Donald Trump 'praises North Korean state media and says it is kinder than Fox News'
Trump 'praises North Korean state media and says it's even kinder than Fox News

Regime change starts this November. All who love freedom must vote against the current regime and all its minions. Freedom will win. Truth will win. Honesty will win.
 

fantome profane

Anti-Woke = Anti-Justice
Premium Member
I don’t know why people like Trump think dictators are strong. It takes much more strength, intelligence and talent to lead a democracy than it does to be a dictator. Kim Jong-un was given his position, he didn’t earn it. And the fact that he needed to kill family members to keep it does not speak well of his leadership skills.
 

Riders

Well-Known Member
I dont stand to attention when The Trump speaks, hes a thousand years old I just do this instead.

 

Sunstone

De Diablo Del Fora
Premium Member
I don’t know why people like Trump think dictators are strong. It takes much more strength, intelligence and talent to lead a democracy than it does to be a dictator. Kim Jong-un was given his position, he didn’t earn it. And the fact that he needed to kill family members to keep it does not speak well of his leadership skills.

Excellent post! I think it's in large part a consequence of the often ignored, but quite obvious truth, that the most obvious things are often the most likely thinks to escape people's attention precisely because they are the most obvious. In other words, we too often think truths must appear difficult to see to us.

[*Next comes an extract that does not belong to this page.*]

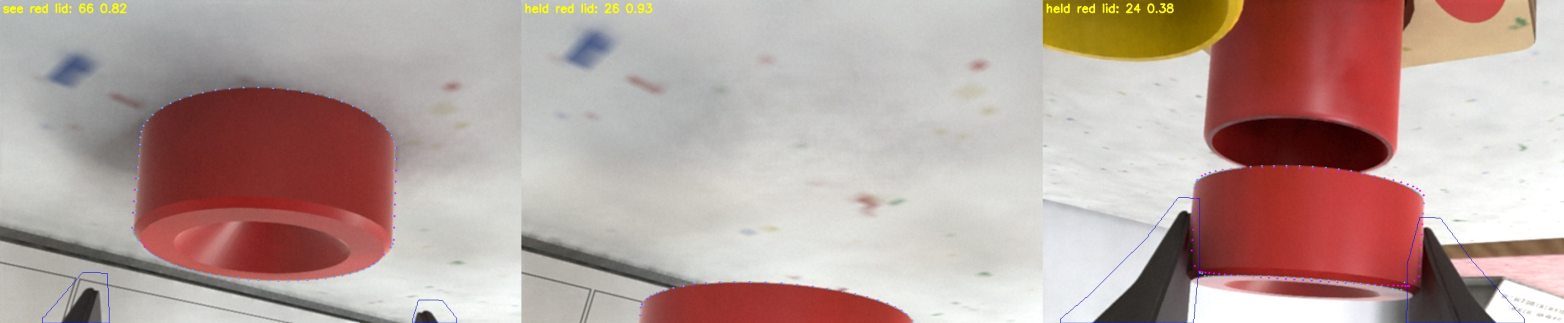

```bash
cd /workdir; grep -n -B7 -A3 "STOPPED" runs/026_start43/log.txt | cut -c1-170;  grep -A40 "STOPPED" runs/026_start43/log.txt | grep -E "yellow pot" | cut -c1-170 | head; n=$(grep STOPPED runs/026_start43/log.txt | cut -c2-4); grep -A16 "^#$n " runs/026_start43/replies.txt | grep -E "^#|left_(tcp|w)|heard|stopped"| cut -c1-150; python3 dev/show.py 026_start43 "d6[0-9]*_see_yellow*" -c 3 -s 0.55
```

Beyond that, dictatorships necessarily propagandize their people's with nonsense such as "Under our system, we at last made the trains run on time", These things invariably turn out false under examination, but they are repeated so frequently and so loudly that they spill over into "neighboring" democracies and even become truisms there.

Also most people have little or no supervisor experience but more or less tend to think the military is the gold standard for leadership and organization. I mean, who is not broadly aware of how the military does it? The different major militaries in the world are overall arguably effective at managing things when compared to the challenges they are up against. Yet few people stop to question the obvious : Is a "machine" designed to grind other machines to pieces while being ground to pieces itself a good model for optimally organizing people to achieve goals like revenue growth, cost reduction, productivity gain, etc in a radically different environment than a military environment? For instance, does a civilian organization really need such firmly disciplined "troops" it can even take large numbers of casualties and still function? Or perhaps would a less ridged, less hierarchical, organization be more likely to boost people's moral, allowing them to be more easily inspired to perform their jobs, and consequently lead to gains in productivity?

I ran my business more along the lines of the latter than the former way, and my people measurably outperformed what I could discover of similar organization's performance's, especially in standard measures of productivity.